Decine di uomini in abiti di foggia militare color kaki arrivano da qualche giorno all’aeroporto di Tel Aviv. Sono soldati mercenari, agenti di servizi di sicurezza privati, ex-membri di forze speciali. Li ha assunti una poco nota fondazione svizzera, la Gaza Humanitarian Foundation, a cui Israele, con il sostegno dell’amministrazione Trump, ha deciso di affidare la distribuzione di tutti gli aiuti umanitari, il cibo, i medicinali, ai due milioni di palestinesi della Striscia, suscitando sdegno, accuse e proteste internazionali per il rifiuto di permettere all’Onu di continuare ad avere il ruolo che ha sempre avuto nella regione. Cos’è questo misterioso gruppo elvetico? E chi c’è dietro?
Il Financial Times ha provato a rispondere a questi interrogativi. La motivazione del primo ministro israeliano Benjamin Netanyahu è che gli aiuti distribuiti dall’Onu finivano in mano ad Hamas invece che alla popolazione civile di Gaza, con il risultato di rafforzare i militanti islamici che il suo governo vuole invece distruggere: perciò lo Stato ebraico ha impedito da marzo l’ingresso dei circa 500 camion di aiuti che entravano quotidianamente nella Striscia con il programma delle Nazioni Unite.
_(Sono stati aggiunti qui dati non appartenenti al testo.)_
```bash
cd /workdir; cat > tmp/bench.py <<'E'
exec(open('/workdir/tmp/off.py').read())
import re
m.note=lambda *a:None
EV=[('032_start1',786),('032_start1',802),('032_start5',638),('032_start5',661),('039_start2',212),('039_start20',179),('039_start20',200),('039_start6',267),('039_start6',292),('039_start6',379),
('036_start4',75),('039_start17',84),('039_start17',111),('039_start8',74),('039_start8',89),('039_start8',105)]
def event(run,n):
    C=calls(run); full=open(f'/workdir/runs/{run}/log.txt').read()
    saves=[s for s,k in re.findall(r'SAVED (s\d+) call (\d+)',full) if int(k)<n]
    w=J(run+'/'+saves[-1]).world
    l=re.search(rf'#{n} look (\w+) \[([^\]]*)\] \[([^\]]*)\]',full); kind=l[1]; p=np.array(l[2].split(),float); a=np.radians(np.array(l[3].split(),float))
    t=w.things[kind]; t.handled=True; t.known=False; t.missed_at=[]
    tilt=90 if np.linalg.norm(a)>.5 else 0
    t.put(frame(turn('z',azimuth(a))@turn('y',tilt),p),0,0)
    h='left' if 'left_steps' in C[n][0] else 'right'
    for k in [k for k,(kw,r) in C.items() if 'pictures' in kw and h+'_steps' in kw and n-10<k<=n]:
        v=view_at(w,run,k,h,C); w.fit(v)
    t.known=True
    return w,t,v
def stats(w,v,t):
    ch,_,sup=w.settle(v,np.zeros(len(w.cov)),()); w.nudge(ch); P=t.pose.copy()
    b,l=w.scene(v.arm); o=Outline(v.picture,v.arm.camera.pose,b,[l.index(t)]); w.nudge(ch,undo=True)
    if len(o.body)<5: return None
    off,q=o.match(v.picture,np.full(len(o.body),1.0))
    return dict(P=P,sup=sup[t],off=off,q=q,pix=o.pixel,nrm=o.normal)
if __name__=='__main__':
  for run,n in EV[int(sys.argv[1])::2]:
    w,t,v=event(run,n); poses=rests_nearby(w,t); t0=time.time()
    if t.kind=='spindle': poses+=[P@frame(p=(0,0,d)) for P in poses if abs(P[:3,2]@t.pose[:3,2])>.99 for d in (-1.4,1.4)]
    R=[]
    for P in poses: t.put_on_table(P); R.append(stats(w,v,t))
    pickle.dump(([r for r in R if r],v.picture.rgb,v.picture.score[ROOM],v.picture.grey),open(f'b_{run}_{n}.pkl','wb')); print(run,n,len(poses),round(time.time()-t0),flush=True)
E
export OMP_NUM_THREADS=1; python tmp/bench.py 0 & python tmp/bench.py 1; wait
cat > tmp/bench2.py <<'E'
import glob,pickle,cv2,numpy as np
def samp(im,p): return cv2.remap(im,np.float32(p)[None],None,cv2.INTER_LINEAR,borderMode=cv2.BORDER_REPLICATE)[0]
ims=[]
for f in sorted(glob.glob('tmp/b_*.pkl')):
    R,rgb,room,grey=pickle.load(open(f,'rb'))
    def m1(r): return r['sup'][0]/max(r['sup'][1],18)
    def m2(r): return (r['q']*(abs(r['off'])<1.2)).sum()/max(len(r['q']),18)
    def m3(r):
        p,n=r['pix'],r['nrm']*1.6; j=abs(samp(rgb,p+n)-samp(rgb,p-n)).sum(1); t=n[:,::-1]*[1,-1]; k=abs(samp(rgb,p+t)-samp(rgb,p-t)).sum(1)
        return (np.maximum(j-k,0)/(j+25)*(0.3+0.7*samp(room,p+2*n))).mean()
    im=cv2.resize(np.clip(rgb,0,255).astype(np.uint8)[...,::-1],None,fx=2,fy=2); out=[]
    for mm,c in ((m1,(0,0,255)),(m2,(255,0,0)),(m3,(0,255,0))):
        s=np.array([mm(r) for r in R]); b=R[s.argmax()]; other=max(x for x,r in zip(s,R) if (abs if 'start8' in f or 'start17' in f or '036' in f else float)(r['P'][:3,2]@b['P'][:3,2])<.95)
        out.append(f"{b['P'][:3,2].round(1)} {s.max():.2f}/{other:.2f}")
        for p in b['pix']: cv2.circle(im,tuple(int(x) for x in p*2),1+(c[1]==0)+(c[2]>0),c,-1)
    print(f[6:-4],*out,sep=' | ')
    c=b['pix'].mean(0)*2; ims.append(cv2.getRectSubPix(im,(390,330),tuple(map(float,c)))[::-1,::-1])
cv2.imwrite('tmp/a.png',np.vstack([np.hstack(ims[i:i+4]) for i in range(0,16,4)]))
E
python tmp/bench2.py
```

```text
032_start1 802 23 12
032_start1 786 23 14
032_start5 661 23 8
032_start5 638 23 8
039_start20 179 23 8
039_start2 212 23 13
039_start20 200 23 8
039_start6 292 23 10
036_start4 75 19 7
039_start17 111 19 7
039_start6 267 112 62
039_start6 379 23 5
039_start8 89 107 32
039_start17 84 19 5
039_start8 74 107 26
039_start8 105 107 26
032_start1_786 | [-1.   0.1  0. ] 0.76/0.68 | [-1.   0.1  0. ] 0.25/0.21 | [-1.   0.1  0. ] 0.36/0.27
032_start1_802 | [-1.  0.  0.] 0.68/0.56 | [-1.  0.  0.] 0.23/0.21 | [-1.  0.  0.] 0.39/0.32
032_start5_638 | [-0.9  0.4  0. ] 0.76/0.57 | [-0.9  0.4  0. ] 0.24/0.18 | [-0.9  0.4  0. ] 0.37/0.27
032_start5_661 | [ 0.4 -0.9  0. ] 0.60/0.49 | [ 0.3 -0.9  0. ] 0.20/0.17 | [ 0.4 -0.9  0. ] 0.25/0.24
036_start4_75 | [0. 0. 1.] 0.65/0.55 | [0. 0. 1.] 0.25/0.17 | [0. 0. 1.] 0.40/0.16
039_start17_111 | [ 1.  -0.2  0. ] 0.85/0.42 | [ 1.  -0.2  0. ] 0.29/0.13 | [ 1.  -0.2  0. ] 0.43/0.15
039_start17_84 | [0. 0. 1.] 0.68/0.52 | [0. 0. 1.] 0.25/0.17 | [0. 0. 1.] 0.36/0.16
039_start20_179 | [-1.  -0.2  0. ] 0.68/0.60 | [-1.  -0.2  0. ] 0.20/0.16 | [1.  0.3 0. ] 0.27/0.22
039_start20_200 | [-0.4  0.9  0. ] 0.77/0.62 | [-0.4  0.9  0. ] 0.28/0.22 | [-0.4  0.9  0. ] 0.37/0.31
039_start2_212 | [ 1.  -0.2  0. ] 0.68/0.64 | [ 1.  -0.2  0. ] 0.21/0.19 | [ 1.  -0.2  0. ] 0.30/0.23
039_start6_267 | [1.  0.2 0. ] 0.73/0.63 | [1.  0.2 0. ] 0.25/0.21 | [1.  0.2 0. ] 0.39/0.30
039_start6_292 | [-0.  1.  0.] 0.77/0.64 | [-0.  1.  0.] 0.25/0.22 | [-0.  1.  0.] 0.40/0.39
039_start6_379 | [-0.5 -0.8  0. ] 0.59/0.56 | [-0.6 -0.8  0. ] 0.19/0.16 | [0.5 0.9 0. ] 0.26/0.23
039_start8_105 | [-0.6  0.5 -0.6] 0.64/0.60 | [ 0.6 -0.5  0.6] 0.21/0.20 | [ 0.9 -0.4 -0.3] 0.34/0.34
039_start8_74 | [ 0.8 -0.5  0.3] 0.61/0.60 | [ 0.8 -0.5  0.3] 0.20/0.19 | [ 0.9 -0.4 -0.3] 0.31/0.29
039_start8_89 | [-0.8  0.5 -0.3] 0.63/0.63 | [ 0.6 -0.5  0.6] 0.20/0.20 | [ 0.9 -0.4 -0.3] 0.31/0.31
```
Da allora, i palestinesi di Gaza non ricevono più niente dall’esterno e ora, secondo il Palazzo di vetro e ong umanitarie, sono sull’orlo della carestia di massa.
Negli ultimi giorni Netanyahu ha annunciato il nuovo piano, che prevede la distribuzione degli aiuti attraverso una società privata, in aree designate e sotto lo stretto controllo dell’esercito israeliano, “per fare in modo che l’assistenza arrivi alla popolazione, non ad Hamas”. Una frase del premier israeliano ha scatenato le proteste indignate dei governi di Gran Bretagna, Francia, Canada, oltre che dell’Unione Europea: “Se non mandiamo aiuti, il mondo non ci sosterrà”, dando l’impressione che l’iniziativa serva a evitare proteste più che a sfamare una popolazione disperata.
Il programma iniziale prevede l’ingresso di 5 camion al giorno (finora ne sarebbero entrati in tutto 90), “una foglia di fico, una goccia nell’oceano” la definisce l’Onu, giudicandolo totalmente insufficiente, e comunque la distribuzione è ancora parziale, a singhiozzo. Israele promette che sarà pienamente in funzione entro fine mese. I mercenari che atterrano a Tel Aviv avranno il compito di guidare e sorvegliare i camion nel tragitto dallo Stato ebraico a Gaza e ritorno.
La Gaza Humanitarian Foundation afferma che distribuirà 300 milioni di pasti nei primi tre mesi del programma a un costo di 1 dollaro e 30 centesimi a pasto, incluse le spese per le guardie private. Ma chi paga?
Una fonte della fondazione svizzera, interpellata dal quotidiano della City, dice che donatori privati si sono già impegnati a versare 100 milioni di dollari al progetto, ma non ne nomina neanche uno. Altre tre persone a conoscenza del piano affermano che al momento nessun donatore straniero ha versato un dollaro. “Non è chiaro chi finanzi la Gaza Humanitarian Foundation”, scrive il Financial Times. Altre indiscrezioni indicano che l’ex-premier laburista britannico Tony Blair è stato consultato ed è intervenuto tramite il suo istituto di studi politici per ricevere consigli da David Beasley, ex-direttore del World Food Program, con il quale vinse un premio Nobel per la pace. Beasley, ex-governatore della South Carolina è citato nei documenti della fondazione svizzera come un “possibile” membro del Consiglio di amministrazione, ma non ha confermato né smentito la sua posizione con il giornale londinese.
Un altro citato come consigliere d’amministrazione, Nate Mook, ex-presidente della ong World Food Kitchen, ha smentito la notizia e rifiutato ogni commento in merito. E anche Blair ha negato di avere avuto un ruolo formale nell’iniziativa.
La struttura organizzativa della Gaza Humanitarian Foundation rimane opaca, prestandosi a interpretazioni di ogni tipo.
Tra le società sue affiliate ce n’è una creata in febbraio da un cittadino armeno con nessun precedente nel campo umanitario e un’altra di proprietà di un americano. Due società americane, Safe Reach Solutions e Ug Solutions, si occupano del mantenimento dei check-point a Gaza che saranno necessari alla distribuzione degli aiuti. E il direttore esecutivo della fondazione, l’americano Jake Wood, è un ex-Marine che in passato ha guidato l’agenzia di soccorsi umanitari Team Rubicon. Il mistero rimane. E il Rubicone degli aiuti a Gaza, frattanto, non è stato ancora attraversato.